La richiesta di accesso civico può essere presentata alternativamente:

a) alla struttura o amministrazione che detiene i dati, le informazioni o i documenti;

b) all’URP (Ufficio rapporti con il pubblico) all’indirizzo asuit@pec.asuit.tn.it che la assegna alla struttura competente.

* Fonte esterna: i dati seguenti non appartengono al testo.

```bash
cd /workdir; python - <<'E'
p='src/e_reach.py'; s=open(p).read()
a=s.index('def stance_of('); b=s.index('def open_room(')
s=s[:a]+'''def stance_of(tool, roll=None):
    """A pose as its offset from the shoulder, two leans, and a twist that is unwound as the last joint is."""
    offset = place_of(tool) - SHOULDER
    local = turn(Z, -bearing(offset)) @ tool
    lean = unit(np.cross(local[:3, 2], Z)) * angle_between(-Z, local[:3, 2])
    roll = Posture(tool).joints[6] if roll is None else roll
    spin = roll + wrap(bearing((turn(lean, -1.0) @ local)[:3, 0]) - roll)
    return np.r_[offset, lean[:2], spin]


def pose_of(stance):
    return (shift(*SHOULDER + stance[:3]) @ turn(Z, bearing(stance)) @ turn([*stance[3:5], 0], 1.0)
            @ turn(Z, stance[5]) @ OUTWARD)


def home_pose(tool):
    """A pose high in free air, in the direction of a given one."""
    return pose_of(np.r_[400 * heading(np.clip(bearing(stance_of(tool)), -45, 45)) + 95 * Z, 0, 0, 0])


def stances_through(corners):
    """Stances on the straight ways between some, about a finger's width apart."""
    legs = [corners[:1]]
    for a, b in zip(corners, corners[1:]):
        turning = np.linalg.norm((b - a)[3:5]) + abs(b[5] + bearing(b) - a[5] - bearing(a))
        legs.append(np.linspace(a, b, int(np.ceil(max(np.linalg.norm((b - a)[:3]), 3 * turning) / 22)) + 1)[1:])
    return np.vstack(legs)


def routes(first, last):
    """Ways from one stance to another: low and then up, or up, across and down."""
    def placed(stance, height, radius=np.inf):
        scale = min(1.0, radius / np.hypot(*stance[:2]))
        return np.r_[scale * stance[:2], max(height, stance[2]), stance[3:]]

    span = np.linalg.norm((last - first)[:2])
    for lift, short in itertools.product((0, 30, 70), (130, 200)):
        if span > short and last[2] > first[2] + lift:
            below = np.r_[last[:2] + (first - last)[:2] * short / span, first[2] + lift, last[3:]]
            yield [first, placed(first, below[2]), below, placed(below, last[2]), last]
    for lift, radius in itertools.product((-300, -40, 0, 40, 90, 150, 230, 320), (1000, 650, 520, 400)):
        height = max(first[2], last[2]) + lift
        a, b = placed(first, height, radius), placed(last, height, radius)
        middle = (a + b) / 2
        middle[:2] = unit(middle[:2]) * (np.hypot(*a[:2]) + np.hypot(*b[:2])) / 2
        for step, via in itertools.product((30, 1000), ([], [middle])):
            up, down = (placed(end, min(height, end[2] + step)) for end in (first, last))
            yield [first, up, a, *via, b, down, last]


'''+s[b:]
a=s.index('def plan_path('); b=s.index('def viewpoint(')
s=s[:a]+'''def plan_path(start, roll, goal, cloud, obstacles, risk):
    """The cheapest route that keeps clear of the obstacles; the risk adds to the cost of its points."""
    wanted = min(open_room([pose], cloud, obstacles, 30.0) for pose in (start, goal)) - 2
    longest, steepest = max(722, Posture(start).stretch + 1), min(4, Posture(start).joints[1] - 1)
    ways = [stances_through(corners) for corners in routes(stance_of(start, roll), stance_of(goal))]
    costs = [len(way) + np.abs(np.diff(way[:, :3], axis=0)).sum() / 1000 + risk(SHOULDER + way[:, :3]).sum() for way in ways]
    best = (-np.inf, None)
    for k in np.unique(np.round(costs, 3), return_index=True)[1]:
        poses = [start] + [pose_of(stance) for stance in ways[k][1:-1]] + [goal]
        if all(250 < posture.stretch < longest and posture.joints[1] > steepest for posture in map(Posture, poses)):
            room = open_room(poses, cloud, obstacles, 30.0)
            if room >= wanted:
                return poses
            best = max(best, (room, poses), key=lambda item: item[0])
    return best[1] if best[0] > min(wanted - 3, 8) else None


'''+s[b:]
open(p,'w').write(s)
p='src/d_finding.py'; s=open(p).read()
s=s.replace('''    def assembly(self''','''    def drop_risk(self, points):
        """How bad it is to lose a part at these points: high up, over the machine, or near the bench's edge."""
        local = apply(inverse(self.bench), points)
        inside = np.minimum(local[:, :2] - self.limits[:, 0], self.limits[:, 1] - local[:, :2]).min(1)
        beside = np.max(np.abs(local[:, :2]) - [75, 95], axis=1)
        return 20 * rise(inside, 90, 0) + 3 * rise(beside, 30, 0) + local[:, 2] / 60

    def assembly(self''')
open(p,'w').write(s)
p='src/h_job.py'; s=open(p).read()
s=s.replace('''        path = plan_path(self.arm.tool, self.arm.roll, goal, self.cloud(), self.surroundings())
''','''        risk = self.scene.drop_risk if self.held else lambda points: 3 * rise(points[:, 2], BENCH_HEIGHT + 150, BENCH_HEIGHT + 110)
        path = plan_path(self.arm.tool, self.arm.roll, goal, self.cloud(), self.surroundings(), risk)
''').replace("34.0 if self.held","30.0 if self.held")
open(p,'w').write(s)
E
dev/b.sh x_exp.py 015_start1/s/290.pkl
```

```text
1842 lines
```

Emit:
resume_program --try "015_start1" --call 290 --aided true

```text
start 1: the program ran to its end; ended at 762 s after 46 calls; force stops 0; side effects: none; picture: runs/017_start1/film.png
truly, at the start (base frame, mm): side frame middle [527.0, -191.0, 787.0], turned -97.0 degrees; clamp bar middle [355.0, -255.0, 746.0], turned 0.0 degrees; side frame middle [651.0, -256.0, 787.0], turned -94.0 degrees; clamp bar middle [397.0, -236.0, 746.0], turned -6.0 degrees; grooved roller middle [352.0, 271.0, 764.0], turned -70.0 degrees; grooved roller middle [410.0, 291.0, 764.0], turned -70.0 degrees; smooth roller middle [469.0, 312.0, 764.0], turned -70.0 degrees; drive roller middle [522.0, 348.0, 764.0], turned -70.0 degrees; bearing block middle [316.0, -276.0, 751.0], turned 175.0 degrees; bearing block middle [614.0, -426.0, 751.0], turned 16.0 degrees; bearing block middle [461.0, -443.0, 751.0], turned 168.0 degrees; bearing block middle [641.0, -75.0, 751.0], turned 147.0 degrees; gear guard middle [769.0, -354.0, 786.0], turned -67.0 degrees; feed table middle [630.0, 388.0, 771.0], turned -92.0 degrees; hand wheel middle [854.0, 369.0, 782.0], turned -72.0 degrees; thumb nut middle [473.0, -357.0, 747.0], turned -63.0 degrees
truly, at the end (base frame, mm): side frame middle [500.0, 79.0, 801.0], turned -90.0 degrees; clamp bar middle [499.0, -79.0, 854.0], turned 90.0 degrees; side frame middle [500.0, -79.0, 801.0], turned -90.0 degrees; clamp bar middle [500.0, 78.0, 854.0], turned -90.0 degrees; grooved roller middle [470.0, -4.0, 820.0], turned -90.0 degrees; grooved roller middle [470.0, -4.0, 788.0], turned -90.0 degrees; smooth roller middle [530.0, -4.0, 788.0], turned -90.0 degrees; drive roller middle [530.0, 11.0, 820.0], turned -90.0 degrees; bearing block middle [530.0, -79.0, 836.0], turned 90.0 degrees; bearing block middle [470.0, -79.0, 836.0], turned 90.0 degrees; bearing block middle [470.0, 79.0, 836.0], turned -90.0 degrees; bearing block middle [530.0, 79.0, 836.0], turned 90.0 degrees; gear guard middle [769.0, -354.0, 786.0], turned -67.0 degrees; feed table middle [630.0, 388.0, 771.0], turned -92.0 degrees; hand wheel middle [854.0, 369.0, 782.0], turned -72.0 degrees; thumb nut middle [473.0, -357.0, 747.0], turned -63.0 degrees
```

Alla richiesta di accesso civico l’ASUIT provvede entro trenta giorni, coinvolgendo gli eventuali controinteressati, nei termini previsti dalla legge. Nei casi di diniego totale o parziale dell’accesso o di mancata risposta, il richiedente può presentare richiesta di riesame al responsabile della trasparenza, che decide entro venti giorni. Avverso la decisione dell’ASUIT o, in caso di richiesta di riesame, avverso quella del responsabile della trasparenza, il richiedente può proporre ricorso al Difensore civico e al TAR.

 Riferimenti normativi:

  • Articoli 5 e 5-bis del decreto legislativo 14 marzo 2013, n. 33 “Riordino della disciplina riguardante gli obblighi di pubblicità, trasparenza e diffusione di informazioni da parte delle pubbliche amministrazioni”;
  • legge provinciale 30 maggio 2014, n. 4 “Disposizioni riguardanti gli obblighi di pubblicità, trasparenza e diffusione di informazioni e modificazione della legge provinciale 28 marzo 2013, n. 5”;
  • legge provinciale 3 giugno 2006, n. 3 “Norme in materia di autonomia del Trentino”, articolo 33.
Contenuto dell'obbligo

Nomi Uffici competenti cui è presentata la richiesta di accesso civico, nonché modalità per l'esercizio di tale diritto, con indicazione dei recapiti telefonici e delle caselle di posta elettronica istituzionale

Riferimenti normativi

Art. 1 co. 1 lett 0a) della l.r. n. 10/2014 e ss.mm.
Art. 5, co. 2, d.lgs. n. 33/2013 e ss.mm.